The key is to educate our children in the nation’s stories.  Martin Luther King Jr. knew them and loved them, and it made him a powerful agent for change. “History is an antidote to the hubris of the present. History should be a lesson that produces immense gratitude for all those who went before us." When McCullough points out that “there are still more public libraries in this country than Starbucks,” he affirms his fundamental optimism about the American experiment.

We still have lots to be optimistic about.  In the past three weeks my husband and I have been traveling by car up and down the east coast – “all come to look for America.”  If you travel from Anne Hutchinson’s Portsmouth, Rhode Island to the Founders’ Philadelphia to the Wright Brothers’ Kitty Hawk, then on to guess who’s Jacksonville, and come back through George Vanderbilt’s Biltmore and George Washington’s Mount Vernon, you’ll be mightily impressed too.  Of course, you’ll be impressed by the stories of all those titans of the American past, but not incidentally by the people you meet working in each location in each city each day.

Americans of all races, genders, and ethnicities are ploughing ahead (like Washington at Mount Vernon) with pretty good humor.  They’re keeping their heads down as we close out this pandemic, and they’re fed up with restrictions.  But everywhere you go, one meets hard-working, conscientious, decent, and fundamentally positive people, who truly live out the ideals of liberty and justice for all. 

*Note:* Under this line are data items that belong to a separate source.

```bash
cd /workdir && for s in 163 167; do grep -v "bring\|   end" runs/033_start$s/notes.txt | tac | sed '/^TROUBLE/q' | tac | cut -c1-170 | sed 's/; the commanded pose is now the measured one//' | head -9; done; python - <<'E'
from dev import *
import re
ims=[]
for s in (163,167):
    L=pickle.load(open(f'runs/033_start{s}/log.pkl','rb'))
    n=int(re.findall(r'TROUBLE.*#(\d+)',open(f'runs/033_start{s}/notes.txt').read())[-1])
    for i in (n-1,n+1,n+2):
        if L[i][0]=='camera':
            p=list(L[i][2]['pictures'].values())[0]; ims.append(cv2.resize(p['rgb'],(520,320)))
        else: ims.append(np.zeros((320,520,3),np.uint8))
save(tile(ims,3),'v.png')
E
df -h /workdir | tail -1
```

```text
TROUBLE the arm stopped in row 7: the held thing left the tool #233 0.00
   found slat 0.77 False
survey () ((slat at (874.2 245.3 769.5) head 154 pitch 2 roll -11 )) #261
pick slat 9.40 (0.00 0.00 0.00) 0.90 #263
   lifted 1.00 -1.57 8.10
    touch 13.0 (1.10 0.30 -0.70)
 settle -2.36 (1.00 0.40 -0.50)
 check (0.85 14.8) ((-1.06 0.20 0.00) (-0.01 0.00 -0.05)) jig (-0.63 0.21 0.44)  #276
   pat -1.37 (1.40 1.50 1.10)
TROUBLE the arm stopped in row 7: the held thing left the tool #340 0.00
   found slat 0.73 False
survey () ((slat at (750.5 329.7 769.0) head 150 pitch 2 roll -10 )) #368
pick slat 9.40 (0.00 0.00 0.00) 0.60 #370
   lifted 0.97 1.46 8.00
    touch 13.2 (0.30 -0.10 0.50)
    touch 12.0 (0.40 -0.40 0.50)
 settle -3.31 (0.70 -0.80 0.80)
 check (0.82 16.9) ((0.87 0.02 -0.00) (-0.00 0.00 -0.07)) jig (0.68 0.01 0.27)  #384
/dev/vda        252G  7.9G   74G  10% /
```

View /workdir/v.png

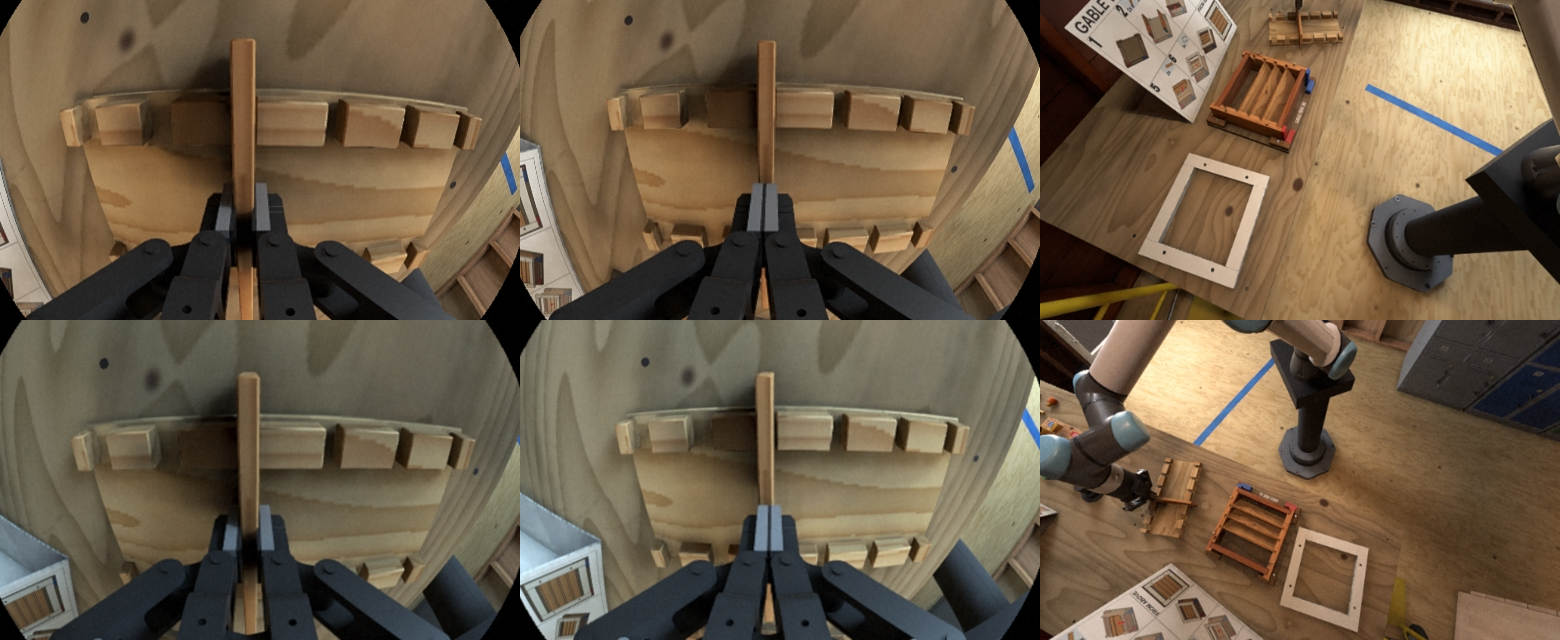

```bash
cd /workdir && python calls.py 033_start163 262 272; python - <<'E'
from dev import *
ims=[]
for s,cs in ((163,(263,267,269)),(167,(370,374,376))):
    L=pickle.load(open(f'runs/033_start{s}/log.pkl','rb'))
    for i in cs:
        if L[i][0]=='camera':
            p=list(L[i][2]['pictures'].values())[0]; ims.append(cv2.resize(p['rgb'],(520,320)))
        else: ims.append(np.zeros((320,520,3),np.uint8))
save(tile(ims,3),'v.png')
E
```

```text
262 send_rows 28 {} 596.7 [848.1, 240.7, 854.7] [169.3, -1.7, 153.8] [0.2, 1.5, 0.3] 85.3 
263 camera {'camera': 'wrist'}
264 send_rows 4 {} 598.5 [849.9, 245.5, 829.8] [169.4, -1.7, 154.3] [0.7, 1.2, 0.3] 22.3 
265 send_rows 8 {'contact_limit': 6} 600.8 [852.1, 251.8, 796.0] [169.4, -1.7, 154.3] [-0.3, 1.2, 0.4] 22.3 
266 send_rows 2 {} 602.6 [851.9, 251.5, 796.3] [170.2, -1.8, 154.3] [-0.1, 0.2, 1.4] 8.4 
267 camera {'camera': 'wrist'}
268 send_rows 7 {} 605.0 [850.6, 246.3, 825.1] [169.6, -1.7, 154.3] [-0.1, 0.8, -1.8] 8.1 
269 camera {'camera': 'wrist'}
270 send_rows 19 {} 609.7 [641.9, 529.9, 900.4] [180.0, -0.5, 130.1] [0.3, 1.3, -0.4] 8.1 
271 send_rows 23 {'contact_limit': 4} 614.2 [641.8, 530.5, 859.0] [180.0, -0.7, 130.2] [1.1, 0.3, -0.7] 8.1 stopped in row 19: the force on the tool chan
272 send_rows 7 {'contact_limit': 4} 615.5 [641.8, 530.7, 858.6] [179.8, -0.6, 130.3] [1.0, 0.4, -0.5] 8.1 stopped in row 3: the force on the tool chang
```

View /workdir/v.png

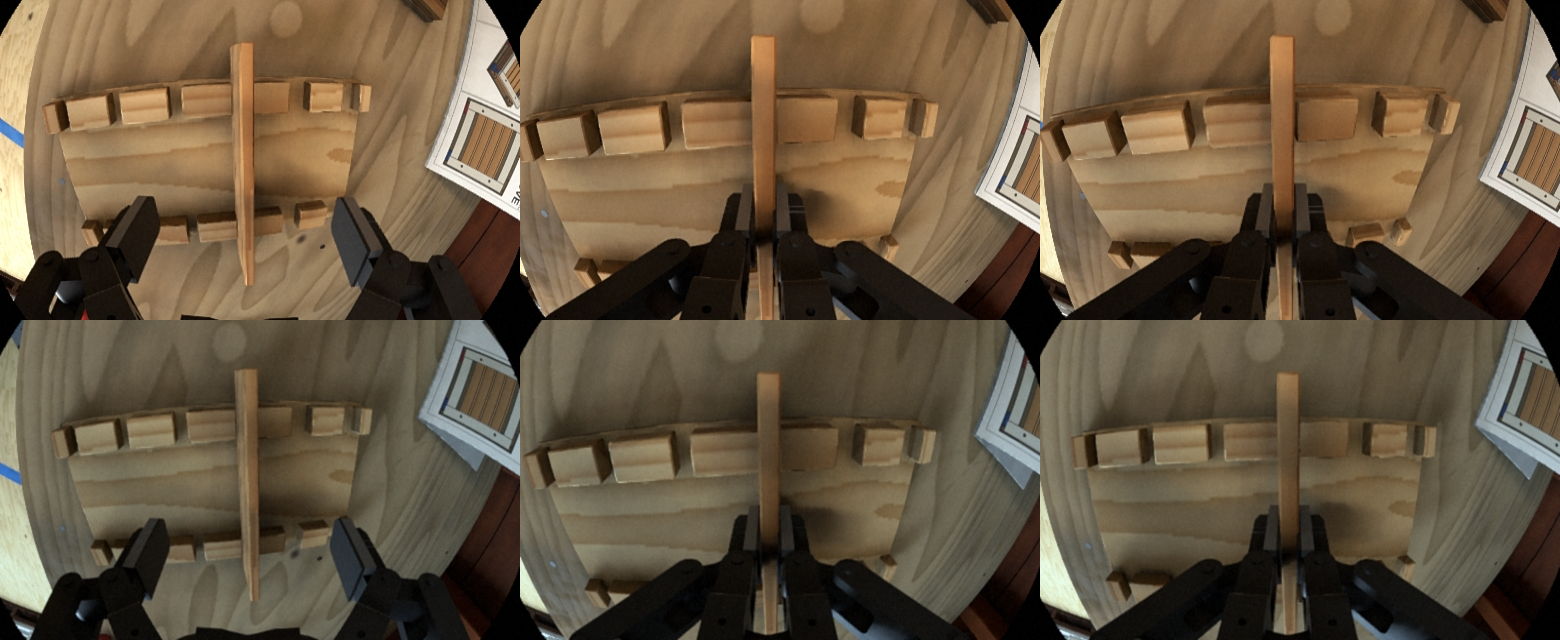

The African American manager at the Hampton Inn in Alexandria, Virginia—when I told him I was from Rhode Island—pointed out to my delight that we were practically family because his aunt was from Rhode Island too, and wasn’t it great that Viola Davis got her start there? I practically hugged him.  (But then again, there was an acrylic placard between us.) Still, our nation’s Home Away from Home (the Hampton Inn in Asheville NC), neatly sums up the national creed on the placard in its halls: “Today is going to be amazing!”  Ya gotta love it.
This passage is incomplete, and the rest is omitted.